這些可喜的變化,源於中國在法律法規保障、亞洲象生境保護、種羣保護、緩解人象衝突等方面,都進行了一系列卓有成效的探索。包括實施退耕還林恢復更多適宜生境,建成亞洲象種源繁育基地開展收容救護,種植喜食植物建立大象“食堂”,建立監測預警體系,提高公衆保護和防範意識,健全肇事理賠機制,積極開展中老兩國跨境聯合保護等。

此次15頭亞洲象一路北上能人象平安,也得益於當地政府部門一路“保駕護航”。包括持續用無人機實時跟蹤象羣,沿途有應急人員爲象羣設置包括香蕉、玉米、菠蘿等食物的投食區以避免象羣進入人口密集區,設置防線和路線引導象羣遠離人羣,及時對民衆預警和疏散等。

此次對北遷象羣的保護管理,中國做到了保持監測、及時研判、提前防範,在必要時刻採取阻攔、引誘等柔性方式,成功避免人象近距離遭遇和衝突,保障了人和象的安全。這場較爲少見的野象遠距離遷移,也是一場較爲少見的人象和諧相處活動,更是一次人與野生動物的友好對話,是中國探索解決“人獸衝突”的新範本。
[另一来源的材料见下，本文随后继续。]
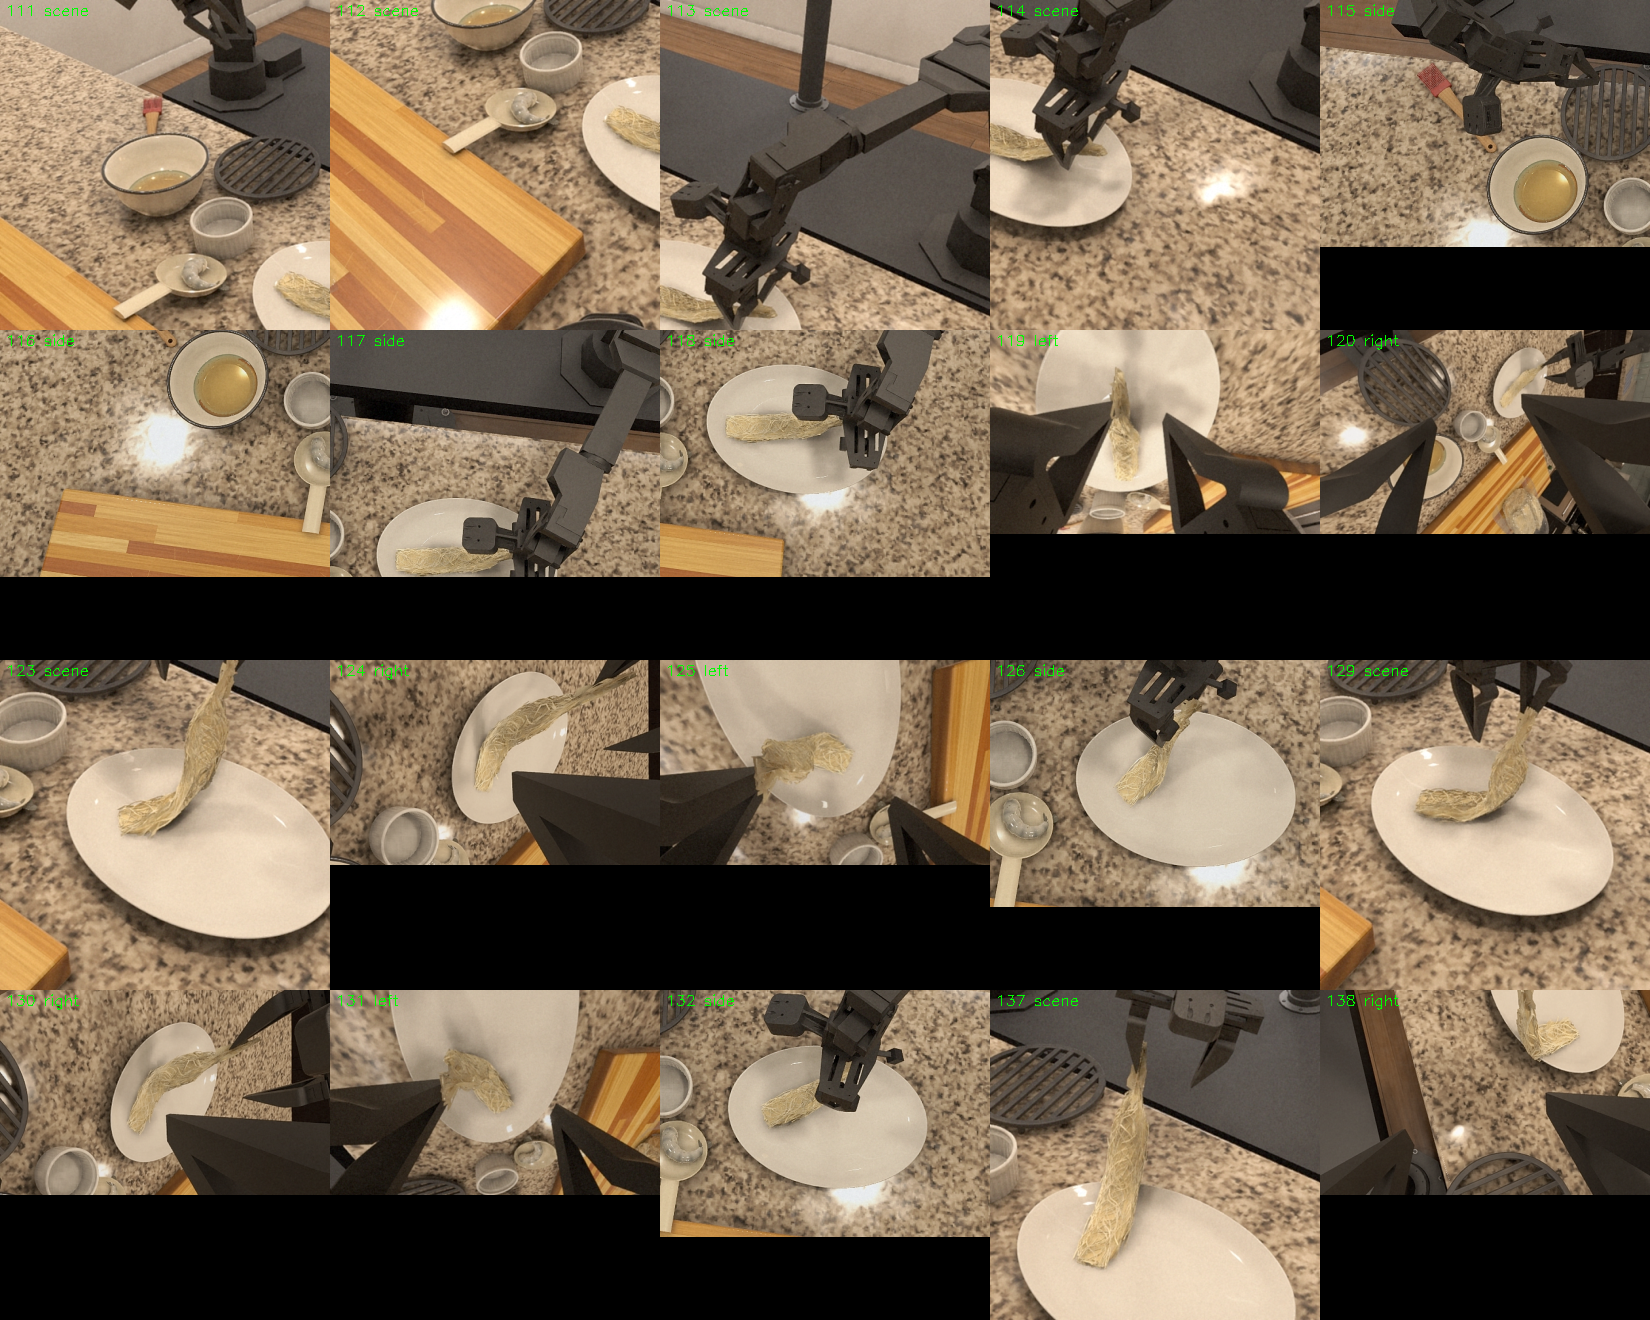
從更宏觀的角度看,我們還要從國土規劃、工程建設等多方面進行更長遠系統的規劃和統籌。一方面,現有保護區無法覆蓋大象所有的棲息分佈,需要更加科學地劃定亞洲象棲息地的範圍。在此基礎上,進一步推進亞洲象國家公園建設,從國土景觀尺度爲大象修復和提供適宜棲息地,從亞洲象專項保護管理體制、機制、資金方面予以保障。另一方面,也需要進一步加大區域或國際間合作力度,匹配物種保護規模,完善跨境生態系統,多角度、多途徑構建跨境亞洲象棲息地。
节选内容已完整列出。